Ashley: Guys, I've got an idea, just hear me out. Maybe we should just like whatever it is we like. And if other people start liking it too, it's not bad. In fact, it probably means that whatever it is we like, is pretty good. Only now we have people we can share it with. And if nobody else likes it, well that's okay too. Because it makes us happy.
Connor: Whoa. You are blowing my mind, Ashley Katchadourian.
Amberlynn: So small, yet so wise.
Ashley: Guys! I've got another crazy idea. What if we ditch the concert and go watch the football game together?
Everyone: Yeah, alright! I'm all about that! Such a good idea. Fuck yeah! Sweet!
Clint: Derringer gets the hand off, he runs straight up the middle and takes it for another fifteen yards! Overland Park is marching down the field, if this drive leads to a touchdown, it would most likely clinch the game for the Grizzlies! Meanwhile, the Overland stands finally seem to be filling up. What do you think about that Bert? (Bert snores) Okay, you know what Bert? Ah, fuck it, Bert. I'm eating some of your nachos. Oh wait, and what's this? Shawnee Mission is bringing in Oisin McGrann on defense! Well, this certainly is unorthodox! Christiansen drops back to pass... Blindsided by McGrann, and the ball is loose! Shawnee Mission falls on him and we are going the other way folks!
Oisin: No no, not in my house!
Clint: Ooh, and a hush over the stadium! It appears that Christiansen may be injured on the play. Let's listen in!
Tanner: Ahhhhhhhhhh!!!! It hurts! It hurts! Ahhhhh!
Tristan: My baby!
Than: My ba—I mean, Tanner! You alright? Walk it off, bro, walk it off.

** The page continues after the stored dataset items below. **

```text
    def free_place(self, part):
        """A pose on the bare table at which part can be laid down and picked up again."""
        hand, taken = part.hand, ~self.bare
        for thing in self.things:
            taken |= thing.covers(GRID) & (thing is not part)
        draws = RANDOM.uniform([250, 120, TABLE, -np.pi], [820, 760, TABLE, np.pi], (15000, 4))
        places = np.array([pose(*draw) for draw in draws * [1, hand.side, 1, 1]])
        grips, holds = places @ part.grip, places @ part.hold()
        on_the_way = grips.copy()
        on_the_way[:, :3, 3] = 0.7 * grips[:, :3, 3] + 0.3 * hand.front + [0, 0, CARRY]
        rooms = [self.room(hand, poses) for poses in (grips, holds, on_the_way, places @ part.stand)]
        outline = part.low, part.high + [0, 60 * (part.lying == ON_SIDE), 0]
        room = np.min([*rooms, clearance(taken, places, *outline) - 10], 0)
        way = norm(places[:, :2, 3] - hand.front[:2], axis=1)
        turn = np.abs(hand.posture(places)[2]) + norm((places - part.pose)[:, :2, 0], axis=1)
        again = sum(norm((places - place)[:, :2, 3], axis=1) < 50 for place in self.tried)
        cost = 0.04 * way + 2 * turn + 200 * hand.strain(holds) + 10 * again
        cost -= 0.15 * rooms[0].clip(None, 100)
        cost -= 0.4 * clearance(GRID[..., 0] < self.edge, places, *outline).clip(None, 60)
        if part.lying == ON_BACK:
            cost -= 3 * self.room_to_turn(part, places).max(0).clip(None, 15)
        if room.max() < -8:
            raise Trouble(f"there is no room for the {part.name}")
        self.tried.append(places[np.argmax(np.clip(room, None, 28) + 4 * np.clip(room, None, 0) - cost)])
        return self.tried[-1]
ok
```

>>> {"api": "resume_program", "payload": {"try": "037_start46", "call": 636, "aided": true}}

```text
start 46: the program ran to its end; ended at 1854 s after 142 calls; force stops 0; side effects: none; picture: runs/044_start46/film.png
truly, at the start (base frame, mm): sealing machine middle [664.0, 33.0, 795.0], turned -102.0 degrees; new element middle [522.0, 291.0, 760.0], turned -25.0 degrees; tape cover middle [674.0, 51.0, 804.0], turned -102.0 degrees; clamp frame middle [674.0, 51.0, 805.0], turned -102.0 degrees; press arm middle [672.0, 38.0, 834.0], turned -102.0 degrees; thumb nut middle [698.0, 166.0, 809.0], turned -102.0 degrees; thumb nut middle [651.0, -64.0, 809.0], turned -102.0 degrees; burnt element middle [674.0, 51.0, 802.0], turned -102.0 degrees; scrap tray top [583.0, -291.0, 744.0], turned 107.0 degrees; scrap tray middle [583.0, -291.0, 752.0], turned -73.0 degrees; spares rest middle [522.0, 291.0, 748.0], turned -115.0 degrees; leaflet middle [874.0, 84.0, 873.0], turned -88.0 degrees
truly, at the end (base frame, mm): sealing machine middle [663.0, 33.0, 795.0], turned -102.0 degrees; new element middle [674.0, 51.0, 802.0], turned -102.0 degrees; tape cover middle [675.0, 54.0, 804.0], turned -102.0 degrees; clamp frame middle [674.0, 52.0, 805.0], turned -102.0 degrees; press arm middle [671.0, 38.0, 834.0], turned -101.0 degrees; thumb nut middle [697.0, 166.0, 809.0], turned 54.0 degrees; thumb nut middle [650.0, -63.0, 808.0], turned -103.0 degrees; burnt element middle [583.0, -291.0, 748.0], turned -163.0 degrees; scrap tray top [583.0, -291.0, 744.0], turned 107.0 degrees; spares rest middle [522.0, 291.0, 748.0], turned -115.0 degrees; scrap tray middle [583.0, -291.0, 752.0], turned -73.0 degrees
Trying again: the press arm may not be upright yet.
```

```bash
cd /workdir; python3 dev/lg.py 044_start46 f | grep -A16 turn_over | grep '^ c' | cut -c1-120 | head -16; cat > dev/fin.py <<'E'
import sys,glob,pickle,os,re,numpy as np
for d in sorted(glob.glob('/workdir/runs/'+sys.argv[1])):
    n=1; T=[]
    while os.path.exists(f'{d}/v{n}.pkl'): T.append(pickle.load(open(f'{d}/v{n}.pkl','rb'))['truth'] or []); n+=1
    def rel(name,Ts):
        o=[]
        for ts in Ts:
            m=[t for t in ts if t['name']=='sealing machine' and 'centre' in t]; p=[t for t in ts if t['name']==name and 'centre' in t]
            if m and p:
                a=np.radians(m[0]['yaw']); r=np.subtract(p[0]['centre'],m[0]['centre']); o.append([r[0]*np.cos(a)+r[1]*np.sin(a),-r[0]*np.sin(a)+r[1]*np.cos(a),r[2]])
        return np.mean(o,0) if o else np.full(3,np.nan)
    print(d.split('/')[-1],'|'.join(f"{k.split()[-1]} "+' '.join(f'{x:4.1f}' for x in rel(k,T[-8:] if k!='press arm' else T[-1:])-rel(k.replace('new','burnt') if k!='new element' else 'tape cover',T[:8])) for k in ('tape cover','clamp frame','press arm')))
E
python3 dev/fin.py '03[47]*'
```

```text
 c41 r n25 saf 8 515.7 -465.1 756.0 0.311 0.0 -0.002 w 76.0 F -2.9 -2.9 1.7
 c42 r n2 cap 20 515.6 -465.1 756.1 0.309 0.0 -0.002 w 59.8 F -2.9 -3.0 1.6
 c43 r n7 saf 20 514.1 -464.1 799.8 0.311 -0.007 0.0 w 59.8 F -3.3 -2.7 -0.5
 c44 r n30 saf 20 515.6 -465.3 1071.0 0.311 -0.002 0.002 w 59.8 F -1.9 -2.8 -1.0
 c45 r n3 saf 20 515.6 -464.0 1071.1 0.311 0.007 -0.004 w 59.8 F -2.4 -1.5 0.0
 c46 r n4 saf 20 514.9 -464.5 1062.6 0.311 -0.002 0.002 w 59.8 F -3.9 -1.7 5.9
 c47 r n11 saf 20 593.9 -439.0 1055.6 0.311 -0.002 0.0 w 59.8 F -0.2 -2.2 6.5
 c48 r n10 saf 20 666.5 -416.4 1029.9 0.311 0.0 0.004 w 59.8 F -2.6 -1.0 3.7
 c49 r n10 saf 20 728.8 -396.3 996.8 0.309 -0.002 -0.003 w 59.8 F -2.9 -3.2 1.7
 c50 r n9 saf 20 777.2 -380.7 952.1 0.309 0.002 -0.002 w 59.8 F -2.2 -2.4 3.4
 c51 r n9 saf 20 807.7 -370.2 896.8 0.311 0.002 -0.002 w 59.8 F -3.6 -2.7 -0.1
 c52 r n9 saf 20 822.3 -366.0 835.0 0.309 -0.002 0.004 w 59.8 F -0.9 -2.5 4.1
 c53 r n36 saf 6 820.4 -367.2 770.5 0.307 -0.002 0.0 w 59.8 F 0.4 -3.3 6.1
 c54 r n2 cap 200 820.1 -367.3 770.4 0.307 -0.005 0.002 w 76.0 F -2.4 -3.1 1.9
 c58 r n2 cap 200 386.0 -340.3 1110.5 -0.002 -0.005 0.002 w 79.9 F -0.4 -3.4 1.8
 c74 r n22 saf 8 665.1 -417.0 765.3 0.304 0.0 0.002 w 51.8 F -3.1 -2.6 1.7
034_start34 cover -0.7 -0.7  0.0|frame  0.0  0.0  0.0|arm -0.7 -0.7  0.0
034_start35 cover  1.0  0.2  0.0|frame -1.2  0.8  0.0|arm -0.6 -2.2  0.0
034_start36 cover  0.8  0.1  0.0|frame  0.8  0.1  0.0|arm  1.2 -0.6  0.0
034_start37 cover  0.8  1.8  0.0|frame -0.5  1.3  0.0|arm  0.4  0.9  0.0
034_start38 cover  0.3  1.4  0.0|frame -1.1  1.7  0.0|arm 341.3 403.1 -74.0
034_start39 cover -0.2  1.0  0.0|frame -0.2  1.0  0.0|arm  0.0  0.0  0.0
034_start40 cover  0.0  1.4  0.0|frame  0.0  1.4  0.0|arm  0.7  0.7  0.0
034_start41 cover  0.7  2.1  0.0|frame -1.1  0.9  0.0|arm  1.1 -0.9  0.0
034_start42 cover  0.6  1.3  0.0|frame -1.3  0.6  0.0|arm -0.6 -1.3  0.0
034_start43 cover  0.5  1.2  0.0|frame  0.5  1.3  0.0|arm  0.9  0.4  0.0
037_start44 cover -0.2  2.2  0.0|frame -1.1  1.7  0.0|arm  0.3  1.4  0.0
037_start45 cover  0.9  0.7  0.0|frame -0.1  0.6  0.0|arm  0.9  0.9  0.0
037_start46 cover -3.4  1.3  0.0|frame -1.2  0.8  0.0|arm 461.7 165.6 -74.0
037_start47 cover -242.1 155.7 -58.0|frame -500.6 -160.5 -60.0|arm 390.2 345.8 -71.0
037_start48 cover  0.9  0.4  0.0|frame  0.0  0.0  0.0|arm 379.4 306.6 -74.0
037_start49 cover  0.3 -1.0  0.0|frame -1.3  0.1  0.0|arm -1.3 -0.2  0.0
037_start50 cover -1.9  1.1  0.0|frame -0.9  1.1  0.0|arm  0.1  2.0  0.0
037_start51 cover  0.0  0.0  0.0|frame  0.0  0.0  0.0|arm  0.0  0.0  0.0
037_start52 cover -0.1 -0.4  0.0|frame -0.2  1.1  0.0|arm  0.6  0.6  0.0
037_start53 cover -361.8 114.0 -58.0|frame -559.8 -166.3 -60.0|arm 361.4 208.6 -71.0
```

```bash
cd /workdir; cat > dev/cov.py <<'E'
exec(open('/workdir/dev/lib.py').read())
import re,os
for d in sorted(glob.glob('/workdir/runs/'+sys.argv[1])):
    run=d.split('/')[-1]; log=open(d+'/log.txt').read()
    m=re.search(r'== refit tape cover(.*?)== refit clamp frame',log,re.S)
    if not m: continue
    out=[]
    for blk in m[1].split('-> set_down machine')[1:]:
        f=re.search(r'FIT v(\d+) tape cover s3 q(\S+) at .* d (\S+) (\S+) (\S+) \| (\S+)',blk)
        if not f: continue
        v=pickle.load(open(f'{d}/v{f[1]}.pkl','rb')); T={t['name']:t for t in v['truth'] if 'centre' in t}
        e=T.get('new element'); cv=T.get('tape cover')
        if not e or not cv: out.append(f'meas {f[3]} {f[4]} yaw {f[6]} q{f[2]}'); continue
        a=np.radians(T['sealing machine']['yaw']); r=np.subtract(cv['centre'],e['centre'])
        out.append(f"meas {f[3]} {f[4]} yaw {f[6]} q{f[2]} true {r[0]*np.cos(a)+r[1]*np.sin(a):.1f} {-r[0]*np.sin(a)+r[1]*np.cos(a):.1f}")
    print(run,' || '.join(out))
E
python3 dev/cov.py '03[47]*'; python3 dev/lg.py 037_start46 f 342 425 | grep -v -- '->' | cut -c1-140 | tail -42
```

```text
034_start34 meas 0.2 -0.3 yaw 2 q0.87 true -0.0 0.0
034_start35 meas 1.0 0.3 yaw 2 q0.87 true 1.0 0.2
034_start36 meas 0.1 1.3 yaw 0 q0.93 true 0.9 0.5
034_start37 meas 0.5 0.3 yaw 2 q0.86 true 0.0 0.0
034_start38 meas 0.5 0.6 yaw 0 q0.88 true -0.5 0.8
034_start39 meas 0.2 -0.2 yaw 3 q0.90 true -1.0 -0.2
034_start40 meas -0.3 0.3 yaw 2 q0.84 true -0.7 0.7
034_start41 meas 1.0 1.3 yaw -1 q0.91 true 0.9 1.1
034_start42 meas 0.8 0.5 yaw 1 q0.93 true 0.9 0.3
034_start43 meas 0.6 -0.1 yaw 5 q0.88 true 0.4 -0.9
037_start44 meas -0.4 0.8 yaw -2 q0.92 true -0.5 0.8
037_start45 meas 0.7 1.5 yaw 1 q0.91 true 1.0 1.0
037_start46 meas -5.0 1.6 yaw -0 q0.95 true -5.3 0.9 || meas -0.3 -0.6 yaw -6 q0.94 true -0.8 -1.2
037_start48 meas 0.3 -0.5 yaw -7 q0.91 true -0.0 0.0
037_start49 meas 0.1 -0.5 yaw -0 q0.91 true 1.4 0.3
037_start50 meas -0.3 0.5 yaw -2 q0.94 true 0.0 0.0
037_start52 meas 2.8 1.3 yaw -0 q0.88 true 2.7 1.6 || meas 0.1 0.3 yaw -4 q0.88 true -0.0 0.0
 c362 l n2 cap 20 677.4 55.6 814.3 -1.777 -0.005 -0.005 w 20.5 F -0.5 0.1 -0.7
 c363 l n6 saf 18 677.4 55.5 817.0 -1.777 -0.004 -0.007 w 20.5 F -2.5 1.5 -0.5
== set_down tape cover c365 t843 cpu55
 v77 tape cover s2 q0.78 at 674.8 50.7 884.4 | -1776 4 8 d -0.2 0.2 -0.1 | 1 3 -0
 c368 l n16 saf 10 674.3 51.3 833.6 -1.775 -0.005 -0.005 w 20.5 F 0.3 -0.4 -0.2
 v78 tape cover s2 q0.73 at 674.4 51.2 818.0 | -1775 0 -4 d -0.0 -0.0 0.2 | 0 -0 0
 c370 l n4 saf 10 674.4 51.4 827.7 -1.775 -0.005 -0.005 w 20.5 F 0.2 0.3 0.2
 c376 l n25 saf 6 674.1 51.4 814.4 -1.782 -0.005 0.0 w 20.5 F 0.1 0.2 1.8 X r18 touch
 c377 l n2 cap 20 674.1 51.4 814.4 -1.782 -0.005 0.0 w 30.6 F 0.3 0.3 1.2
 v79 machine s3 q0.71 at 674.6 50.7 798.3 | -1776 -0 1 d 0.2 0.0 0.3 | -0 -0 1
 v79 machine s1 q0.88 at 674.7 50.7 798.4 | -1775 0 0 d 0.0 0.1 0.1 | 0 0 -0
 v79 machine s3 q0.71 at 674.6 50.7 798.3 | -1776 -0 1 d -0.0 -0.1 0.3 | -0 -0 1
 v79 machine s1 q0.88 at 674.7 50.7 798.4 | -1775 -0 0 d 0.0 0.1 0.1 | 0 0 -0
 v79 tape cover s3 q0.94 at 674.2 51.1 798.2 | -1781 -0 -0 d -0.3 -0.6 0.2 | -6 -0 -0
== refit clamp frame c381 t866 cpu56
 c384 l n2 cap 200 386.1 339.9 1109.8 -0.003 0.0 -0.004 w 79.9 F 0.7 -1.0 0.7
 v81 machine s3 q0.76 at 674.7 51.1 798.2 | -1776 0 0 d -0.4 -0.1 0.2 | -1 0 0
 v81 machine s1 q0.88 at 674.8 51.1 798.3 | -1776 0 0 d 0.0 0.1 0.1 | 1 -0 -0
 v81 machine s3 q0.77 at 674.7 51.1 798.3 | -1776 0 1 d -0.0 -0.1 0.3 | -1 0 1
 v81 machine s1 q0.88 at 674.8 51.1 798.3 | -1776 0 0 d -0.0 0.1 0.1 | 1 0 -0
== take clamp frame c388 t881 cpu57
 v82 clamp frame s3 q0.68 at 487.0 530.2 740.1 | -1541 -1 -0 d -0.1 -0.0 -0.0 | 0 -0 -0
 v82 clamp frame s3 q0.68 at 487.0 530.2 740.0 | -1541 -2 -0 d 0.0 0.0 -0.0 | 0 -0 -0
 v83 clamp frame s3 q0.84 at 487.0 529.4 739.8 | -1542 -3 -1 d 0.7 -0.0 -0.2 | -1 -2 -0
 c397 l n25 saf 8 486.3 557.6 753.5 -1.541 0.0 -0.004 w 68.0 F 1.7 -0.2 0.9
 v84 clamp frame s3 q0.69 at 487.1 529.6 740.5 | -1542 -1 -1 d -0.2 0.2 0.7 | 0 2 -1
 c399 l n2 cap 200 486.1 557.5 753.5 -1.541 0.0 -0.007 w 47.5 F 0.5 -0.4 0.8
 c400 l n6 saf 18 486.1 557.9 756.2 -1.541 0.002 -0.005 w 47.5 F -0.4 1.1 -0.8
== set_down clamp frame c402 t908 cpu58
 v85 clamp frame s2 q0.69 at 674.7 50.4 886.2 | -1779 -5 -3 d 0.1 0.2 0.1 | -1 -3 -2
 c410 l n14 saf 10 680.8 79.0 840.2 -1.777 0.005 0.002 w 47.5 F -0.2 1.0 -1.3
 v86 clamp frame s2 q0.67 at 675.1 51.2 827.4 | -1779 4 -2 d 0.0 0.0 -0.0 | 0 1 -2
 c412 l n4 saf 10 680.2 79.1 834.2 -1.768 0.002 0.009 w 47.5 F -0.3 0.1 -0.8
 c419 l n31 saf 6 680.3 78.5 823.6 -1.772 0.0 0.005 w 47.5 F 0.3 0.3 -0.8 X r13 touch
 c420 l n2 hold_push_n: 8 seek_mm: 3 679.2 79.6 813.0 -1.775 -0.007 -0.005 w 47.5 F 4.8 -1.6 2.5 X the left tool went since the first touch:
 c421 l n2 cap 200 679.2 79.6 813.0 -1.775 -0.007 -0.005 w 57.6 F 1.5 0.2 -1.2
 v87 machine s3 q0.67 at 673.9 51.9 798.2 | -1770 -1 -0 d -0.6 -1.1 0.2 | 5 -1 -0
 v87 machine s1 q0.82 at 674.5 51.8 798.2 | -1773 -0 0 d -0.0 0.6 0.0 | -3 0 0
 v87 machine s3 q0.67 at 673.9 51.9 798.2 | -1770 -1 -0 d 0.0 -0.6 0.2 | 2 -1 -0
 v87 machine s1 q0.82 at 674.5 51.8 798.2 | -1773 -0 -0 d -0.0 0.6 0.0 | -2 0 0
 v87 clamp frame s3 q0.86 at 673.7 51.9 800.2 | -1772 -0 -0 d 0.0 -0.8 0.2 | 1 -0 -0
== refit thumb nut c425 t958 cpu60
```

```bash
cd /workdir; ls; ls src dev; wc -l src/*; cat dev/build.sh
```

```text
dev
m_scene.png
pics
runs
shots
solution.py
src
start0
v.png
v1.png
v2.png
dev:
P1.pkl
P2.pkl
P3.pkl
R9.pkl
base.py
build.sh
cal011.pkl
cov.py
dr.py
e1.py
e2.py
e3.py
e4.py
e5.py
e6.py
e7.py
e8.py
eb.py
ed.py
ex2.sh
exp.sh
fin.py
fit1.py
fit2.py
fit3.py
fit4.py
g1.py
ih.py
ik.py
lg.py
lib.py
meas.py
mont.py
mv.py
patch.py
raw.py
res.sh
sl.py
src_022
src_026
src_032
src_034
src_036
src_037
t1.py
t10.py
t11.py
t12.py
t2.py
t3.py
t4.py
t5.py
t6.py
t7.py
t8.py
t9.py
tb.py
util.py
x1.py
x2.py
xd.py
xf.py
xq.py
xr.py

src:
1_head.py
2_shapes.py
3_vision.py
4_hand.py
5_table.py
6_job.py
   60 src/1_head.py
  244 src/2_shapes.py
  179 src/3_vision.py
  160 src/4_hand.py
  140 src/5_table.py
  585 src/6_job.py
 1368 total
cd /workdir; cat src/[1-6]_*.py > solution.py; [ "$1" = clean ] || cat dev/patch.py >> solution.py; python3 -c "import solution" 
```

Clint: Oh and Christiansen is definitely injured. This crowd is silent.
Bert: Where the fuck are my nachos?
Mackenzie: Girls, I think it's time to initiate the final phase of our plan.
Trisha: Wait, what plan? Oh, oh god, were we supposed to have a plan?
Mackenzie: Trisha, don't worry, I got this. Sergeant—
Sergeant: Yes, Miss Zales.
Mackenzie: Are your men ready?
Sergeant: Waiting on your call.
Mackenzie: Well then, I think it's time for this shitstorm to finally come to an end.